Prospective non-randomized clinical trial.

Methods

This study included 35 eyes of 35 patients with astigmatism corrected by corneal relaxing incision (CRI) on the steep meridian and 30 eyes of 30 patients who underwent conventional temporal incision as controls. Visual acuity, refractive parameters, keratometry, corneal astigmatism, and corneal aberration were measured preoperatively and 1 and 3 months postoperatively.

Results

The refractive astigmatism of the CRI group decreased significantly from 0.89 ± 0.22 preoperatively to 0.39 ± 0.25 D at 1 month and 0.35 ± 0.30 D at 3 months postoperatively, and from 0.46 ± 0.32 D to 0.45 ± 0.34 D and 0.44 ± 0.30 D in the control group, respectively (P < 0.001).
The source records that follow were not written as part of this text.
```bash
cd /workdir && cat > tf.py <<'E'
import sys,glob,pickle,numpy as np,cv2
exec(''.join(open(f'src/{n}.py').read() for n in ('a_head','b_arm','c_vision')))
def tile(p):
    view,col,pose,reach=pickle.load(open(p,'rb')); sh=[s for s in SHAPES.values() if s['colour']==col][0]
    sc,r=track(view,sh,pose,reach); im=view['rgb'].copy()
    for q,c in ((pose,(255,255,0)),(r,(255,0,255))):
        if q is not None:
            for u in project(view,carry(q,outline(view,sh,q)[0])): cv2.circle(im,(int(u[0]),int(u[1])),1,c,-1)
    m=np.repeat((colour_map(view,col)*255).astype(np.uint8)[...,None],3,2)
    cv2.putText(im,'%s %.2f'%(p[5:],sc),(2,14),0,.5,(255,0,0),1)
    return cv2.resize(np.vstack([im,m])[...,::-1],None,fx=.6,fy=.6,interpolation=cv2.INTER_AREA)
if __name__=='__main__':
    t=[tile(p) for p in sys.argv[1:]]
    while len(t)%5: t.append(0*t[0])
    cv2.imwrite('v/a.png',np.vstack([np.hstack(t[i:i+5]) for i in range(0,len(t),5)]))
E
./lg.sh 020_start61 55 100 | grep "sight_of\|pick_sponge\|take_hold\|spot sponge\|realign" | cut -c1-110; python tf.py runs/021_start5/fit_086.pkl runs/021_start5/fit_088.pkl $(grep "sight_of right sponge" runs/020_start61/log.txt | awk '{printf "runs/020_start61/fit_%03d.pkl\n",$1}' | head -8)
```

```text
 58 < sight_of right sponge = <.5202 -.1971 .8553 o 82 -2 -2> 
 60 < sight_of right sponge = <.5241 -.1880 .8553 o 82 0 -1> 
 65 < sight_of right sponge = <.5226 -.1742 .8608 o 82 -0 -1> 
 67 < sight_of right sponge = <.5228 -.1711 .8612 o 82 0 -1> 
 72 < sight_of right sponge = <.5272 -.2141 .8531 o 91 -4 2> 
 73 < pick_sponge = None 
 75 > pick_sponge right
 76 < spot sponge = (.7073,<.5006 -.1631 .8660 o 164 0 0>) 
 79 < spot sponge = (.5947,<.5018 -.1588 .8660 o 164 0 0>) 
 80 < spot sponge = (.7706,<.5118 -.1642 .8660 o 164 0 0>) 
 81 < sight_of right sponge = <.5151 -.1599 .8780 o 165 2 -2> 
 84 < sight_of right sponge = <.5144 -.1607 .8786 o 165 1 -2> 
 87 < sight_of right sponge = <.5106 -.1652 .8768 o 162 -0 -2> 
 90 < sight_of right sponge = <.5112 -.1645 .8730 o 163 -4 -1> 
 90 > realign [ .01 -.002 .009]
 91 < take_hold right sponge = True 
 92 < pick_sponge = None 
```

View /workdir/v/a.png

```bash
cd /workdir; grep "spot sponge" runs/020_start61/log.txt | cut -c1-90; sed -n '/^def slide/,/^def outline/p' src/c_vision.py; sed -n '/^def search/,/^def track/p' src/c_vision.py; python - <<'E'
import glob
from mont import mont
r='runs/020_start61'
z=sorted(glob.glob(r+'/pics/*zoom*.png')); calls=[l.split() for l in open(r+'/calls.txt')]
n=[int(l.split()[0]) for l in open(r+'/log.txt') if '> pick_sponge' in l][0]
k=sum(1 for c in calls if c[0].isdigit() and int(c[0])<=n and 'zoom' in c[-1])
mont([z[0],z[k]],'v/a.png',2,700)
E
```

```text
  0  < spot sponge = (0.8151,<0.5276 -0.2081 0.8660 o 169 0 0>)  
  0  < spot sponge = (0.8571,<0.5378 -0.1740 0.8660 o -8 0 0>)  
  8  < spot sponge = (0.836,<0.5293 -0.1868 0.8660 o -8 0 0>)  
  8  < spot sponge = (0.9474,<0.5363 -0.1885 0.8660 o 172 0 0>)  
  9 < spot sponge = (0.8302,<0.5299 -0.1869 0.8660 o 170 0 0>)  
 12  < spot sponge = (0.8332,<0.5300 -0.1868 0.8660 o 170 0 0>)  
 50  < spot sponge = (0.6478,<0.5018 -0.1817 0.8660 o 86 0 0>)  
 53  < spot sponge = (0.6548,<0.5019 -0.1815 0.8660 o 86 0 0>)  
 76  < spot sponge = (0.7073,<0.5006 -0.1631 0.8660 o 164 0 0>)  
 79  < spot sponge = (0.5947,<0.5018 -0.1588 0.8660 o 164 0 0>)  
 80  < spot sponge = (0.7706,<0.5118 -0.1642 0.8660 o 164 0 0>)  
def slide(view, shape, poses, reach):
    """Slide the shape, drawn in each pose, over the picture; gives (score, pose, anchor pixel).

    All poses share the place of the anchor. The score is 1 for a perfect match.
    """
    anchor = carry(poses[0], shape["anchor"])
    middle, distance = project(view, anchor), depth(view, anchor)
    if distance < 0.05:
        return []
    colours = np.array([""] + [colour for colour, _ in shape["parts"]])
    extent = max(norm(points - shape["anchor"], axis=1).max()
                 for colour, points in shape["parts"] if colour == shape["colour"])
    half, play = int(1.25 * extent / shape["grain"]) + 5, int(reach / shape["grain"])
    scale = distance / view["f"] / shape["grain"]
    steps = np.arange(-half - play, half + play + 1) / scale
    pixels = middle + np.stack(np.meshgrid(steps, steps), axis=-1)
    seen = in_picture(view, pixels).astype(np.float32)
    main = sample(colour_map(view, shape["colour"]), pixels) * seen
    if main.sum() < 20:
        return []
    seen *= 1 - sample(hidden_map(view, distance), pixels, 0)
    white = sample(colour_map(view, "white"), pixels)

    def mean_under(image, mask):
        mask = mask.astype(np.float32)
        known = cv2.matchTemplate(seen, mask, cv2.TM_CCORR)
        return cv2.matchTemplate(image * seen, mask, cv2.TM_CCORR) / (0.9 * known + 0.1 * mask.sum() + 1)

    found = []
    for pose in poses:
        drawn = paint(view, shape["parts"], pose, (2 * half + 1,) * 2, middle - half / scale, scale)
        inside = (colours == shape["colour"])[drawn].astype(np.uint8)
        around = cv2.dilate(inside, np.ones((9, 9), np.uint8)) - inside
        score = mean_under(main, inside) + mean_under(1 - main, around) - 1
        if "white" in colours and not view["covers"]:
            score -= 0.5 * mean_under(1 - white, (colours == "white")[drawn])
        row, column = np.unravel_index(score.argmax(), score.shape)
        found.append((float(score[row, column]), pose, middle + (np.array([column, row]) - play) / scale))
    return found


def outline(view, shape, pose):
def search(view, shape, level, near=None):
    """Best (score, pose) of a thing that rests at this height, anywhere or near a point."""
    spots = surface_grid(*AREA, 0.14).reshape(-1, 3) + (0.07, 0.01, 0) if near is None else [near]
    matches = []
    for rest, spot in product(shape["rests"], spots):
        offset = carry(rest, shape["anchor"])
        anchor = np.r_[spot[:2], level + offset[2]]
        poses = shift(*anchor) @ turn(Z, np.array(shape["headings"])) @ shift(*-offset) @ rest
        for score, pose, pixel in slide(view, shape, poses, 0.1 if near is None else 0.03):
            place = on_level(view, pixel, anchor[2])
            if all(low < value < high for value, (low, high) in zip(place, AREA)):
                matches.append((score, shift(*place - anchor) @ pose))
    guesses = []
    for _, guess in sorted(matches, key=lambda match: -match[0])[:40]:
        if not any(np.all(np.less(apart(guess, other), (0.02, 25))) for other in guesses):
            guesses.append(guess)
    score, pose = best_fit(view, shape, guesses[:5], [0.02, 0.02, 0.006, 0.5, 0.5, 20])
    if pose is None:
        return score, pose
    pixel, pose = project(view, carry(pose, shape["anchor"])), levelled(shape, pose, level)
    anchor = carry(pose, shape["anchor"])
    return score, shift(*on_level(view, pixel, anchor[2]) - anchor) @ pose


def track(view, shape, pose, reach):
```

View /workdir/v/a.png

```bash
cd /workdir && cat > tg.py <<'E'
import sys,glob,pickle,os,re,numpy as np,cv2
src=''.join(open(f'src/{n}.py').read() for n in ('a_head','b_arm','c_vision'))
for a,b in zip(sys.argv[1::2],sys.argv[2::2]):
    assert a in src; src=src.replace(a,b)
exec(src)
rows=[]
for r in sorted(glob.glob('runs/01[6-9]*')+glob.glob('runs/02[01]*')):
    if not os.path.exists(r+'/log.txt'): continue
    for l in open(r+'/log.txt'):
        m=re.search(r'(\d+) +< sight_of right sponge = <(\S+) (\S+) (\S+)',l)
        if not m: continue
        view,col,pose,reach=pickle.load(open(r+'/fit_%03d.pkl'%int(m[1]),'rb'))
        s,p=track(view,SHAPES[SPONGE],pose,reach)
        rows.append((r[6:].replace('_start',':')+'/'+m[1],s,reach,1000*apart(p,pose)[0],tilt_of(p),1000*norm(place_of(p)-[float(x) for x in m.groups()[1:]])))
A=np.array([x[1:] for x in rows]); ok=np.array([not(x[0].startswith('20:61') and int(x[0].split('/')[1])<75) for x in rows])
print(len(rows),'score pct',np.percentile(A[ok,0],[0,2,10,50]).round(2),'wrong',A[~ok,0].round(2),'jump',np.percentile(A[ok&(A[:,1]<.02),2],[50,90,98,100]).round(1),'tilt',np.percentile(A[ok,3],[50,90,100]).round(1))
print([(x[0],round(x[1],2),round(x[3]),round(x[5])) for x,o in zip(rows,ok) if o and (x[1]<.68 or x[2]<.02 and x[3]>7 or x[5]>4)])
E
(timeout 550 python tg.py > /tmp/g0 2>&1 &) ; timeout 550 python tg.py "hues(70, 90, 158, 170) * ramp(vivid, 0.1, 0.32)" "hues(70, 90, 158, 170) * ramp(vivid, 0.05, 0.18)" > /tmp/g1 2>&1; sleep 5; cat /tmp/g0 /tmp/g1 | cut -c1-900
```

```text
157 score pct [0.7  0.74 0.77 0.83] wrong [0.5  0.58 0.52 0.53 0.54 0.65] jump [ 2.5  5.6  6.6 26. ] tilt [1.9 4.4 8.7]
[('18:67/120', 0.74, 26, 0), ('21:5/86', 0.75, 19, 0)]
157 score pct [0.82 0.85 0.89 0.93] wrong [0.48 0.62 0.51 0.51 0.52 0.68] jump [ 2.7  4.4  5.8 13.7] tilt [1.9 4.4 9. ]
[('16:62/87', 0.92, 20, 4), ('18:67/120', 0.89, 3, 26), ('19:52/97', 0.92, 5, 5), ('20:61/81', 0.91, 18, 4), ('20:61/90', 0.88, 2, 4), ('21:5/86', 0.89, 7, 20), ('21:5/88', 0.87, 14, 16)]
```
The preoperative anterior corneal astigmatism of the CRI group was significantly higher than the control group (P < 0.001) and decreased significantly from 1.03 ± 0.32 D preoperatively to 0.74 ± 0.36 D at 1 month and 0.69 ± 0.39 D at 3 months postoperatively (P < 0.001). The preoperative posterior corneal astigmatism of the CRI group decreased significantly from 0.32 ± 0.11 D preoperatively to 0.28 ± 0.12 D at 1 month and 0.25 ± 0.10 D at 3 months postoperatively (P < 0.001). There were significant differences in the postoperative RMS of trefoil aberration and total HOAs of the whole cornea, anterior cornea, and posterior cornea between the two groups (P < 0.05).

Conclusion

EVO-ICL implantation combined with a corneal relaxing incision to correct moderate-to-high myopia with low astigmatism is safe and effective with good short-term stability.